A strategic group is a concept used in strategic management that groups companies within an industry that have similar business models or similar combinations of strategies. For example, the restaurant industry can be divided into several strategic groups including fast-food and fine-dining based on variables such as preparation time, pricing, and presentation. The number of groups within an industry and their composition depends on the dimensions used to define the groups. Strategic management professors and consultants often make use of a two dimensional grid to position firms along an industry's two most important dimensions in order to distinguish direct rivals (those with similar strategies or business models) from indirect rivals. Strategy is the direction and scope of an organization over the long term which achieves advantages for the organization while business model refers to how the firm will generate revenues or make money.

Hunt (1972) coined the term strategic group while conducting an analysis of the appliance industry after he discovered a higher degree of competitive rivalry than suggested by industry concentration ratios. He attributed this to the existence of subgroups within the industry that competed along different dimensions making tacit collusion more difficult. These asymmetrical strategic groups caused the industry to have more rapid innovation, lower prices, higher quality and lower profitability than traditional economic models would predict.

Michael Porter (1980) developed the concept and applied it within his overall system of strategic analysis. He explained strategic groups in terms of what he called "mobility barriers". These are similar to the entry barriers that exist in industries, except they apply to groups within an industry. Because of these mobility barriers a company can get drawn into one strategic group or another. Strategic groups are not to be confused with Porter's generic strategies which are internal strategies and do not reflect the diversity of strategic styles within an industry.

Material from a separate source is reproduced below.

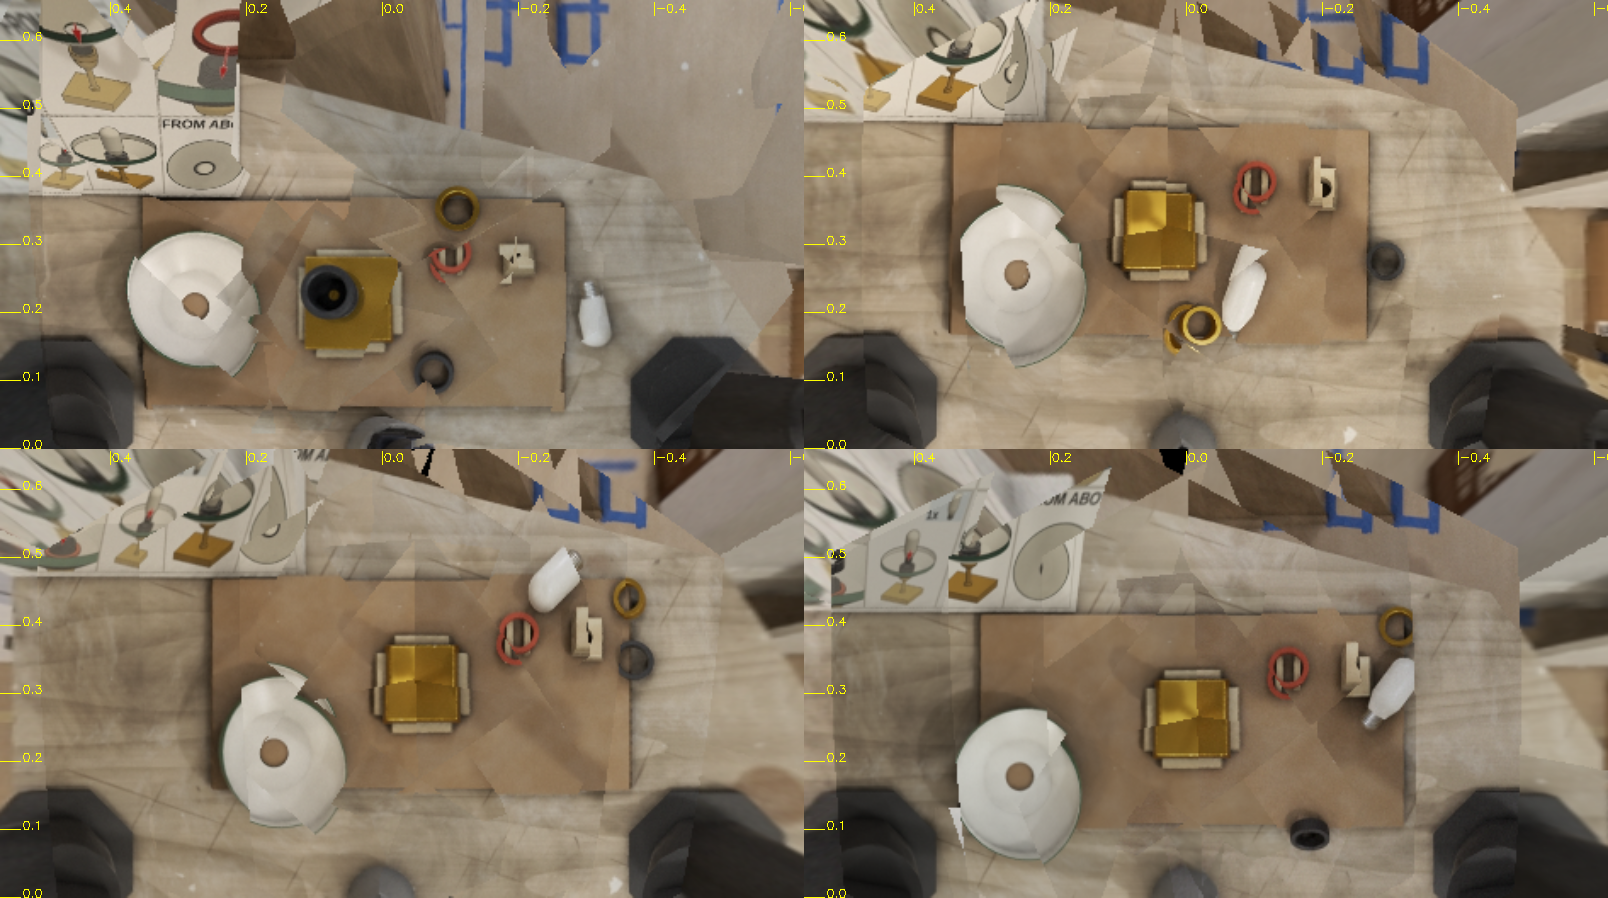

Originally, the analysis of intra-industry variations in the competitive behaviour and performance of firms was based primarily on the use of secondary financial and accounting data. The study of strategic groups from a cognitive perspective, however, has gained prominence during the past years (Hodgkinson 1997).

== Strategic Group Analysis ==

Strategic Group Analysis (SGA) aims to identify organizations with similar strategic characteristics, following similar strategies or competing on similar bases.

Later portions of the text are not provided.